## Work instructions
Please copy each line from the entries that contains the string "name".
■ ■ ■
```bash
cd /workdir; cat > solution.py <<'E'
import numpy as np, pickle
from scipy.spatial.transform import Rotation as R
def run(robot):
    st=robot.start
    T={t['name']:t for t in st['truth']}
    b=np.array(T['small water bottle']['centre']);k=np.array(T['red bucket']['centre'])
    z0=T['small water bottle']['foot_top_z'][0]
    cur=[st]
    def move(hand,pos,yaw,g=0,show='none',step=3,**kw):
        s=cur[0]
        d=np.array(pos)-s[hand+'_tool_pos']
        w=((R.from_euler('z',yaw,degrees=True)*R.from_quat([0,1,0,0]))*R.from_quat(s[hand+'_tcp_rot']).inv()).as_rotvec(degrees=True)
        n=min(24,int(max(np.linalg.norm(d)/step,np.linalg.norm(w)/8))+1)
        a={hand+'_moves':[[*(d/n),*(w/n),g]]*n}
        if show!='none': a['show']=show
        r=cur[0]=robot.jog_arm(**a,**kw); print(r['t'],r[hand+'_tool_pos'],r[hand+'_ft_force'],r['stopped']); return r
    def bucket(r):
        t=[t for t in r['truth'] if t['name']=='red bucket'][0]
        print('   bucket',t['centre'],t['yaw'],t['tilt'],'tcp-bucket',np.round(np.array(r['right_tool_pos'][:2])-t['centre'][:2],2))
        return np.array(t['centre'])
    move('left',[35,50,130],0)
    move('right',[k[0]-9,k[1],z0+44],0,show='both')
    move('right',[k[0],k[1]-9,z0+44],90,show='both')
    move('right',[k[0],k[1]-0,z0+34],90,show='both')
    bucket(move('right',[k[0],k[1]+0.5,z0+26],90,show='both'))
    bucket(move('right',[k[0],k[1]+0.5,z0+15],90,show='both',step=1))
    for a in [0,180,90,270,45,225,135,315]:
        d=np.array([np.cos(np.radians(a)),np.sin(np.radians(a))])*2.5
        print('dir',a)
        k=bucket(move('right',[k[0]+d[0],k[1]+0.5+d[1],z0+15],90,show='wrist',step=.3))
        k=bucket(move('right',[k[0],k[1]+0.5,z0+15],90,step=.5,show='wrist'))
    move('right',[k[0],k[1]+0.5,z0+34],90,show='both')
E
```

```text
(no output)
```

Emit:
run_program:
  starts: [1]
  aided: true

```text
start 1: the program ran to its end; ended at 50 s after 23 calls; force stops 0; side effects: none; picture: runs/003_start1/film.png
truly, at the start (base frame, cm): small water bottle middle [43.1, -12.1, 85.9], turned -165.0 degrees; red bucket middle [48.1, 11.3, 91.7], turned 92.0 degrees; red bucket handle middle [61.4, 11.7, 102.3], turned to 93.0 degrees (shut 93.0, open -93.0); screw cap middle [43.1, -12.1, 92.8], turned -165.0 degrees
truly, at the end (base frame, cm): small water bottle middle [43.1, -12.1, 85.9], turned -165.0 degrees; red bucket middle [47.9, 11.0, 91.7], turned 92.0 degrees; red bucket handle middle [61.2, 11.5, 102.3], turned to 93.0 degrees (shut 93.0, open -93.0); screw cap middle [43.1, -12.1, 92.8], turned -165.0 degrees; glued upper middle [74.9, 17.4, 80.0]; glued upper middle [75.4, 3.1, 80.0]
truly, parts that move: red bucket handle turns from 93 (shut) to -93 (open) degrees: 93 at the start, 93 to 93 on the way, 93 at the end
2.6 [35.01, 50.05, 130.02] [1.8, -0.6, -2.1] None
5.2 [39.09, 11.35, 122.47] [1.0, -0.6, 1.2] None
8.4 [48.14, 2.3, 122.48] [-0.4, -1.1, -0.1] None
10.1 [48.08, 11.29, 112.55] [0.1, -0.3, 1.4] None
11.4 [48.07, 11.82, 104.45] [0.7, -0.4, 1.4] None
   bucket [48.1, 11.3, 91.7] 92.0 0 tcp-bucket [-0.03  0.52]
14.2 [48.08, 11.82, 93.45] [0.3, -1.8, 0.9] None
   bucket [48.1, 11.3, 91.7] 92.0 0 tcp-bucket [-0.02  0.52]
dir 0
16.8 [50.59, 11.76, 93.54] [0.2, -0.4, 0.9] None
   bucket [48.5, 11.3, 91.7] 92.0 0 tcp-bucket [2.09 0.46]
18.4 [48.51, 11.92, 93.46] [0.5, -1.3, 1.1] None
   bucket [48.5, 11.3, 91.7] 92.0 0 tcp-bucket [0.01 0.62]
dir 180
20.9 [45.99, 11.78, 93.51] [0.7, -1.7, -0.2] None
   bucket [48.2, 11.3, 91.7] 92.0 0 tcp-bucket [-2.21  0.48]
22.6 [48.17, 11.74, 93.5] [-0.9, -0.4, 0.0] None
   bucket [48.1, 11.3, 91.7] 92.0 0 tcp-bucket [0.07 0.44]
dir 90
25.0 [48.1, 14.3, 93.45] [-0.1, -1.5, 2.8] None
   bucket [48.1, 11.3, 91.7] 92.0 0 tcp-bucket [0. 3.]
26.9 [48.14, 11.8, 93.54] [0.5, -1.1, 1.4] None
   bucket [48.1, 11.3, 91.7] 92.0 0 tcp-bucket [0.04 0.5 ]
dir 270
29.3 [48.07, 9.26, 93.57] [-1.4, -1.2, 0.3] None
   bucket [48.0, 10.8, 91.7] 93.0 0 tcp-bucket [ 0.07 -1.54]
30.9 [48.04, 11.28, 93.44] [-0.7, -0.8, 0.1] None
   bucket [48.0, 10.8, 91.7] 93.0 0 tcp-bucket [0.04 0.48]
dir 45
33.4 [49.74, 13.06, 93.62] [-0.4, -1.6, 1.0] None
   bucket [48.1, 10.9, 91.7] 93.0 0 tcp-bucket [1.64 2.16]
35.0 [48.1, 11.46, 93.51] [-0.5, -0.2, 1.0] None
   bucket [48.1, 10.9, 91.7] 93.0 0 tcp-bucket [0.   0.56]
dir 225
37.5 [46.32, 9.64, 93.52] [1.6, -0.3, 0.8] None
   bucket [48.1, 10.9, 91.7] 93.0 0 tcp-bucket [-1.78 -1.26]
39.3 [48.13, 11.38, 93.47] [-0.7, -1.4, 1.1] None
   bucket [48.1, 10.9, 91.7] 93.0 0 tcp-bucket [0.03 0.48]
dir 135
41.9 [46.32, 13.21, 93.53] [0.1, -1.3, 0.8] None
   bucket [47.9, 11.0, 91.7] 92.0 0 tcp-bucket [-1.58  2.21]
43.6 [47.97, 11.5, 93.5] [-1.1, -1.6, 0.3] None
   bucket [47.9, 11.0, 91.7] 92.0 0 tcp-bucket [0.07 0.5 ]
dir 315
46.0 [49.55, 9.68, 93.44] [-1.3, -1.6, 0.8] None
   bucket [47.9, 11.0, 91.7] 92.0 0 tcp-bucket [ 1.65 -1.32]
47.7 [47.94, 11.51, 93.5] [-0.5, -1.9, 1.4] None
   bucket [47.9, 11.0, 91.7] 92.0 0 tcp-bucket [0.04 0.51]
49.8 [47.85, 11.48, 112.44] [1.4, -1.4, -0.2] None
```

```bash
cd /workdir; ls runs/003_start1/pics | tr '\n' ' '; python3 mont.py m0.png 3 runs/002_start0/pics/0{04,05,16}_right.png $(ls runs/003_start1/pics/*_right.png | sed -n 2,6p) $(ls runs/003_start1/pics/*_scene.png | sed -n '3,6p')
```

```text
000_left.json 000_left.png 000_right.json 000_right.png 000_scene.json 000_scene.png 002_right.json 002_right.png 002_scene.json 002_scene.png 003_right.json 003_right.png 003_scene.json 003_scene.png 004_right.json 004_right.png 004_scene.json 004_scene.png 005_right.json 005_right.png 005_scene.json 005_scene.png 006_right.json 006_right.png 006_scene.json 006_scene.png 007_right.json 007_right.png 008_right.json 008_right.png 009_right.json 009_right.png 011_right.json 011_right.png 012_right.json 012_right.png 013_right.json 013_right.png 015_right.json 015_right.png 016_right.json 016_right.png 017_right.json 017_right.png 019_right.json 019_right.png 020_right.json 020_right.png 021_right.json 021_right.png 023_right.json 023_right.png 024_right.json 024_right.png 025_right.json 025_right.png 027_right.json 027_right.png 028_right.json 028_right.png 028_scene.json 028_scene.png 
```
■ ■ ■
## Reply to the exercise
    T={t['name']:t for t in st['truth']}
        t=[t for t in r['truth'] if t['name']=='red bucket'][0]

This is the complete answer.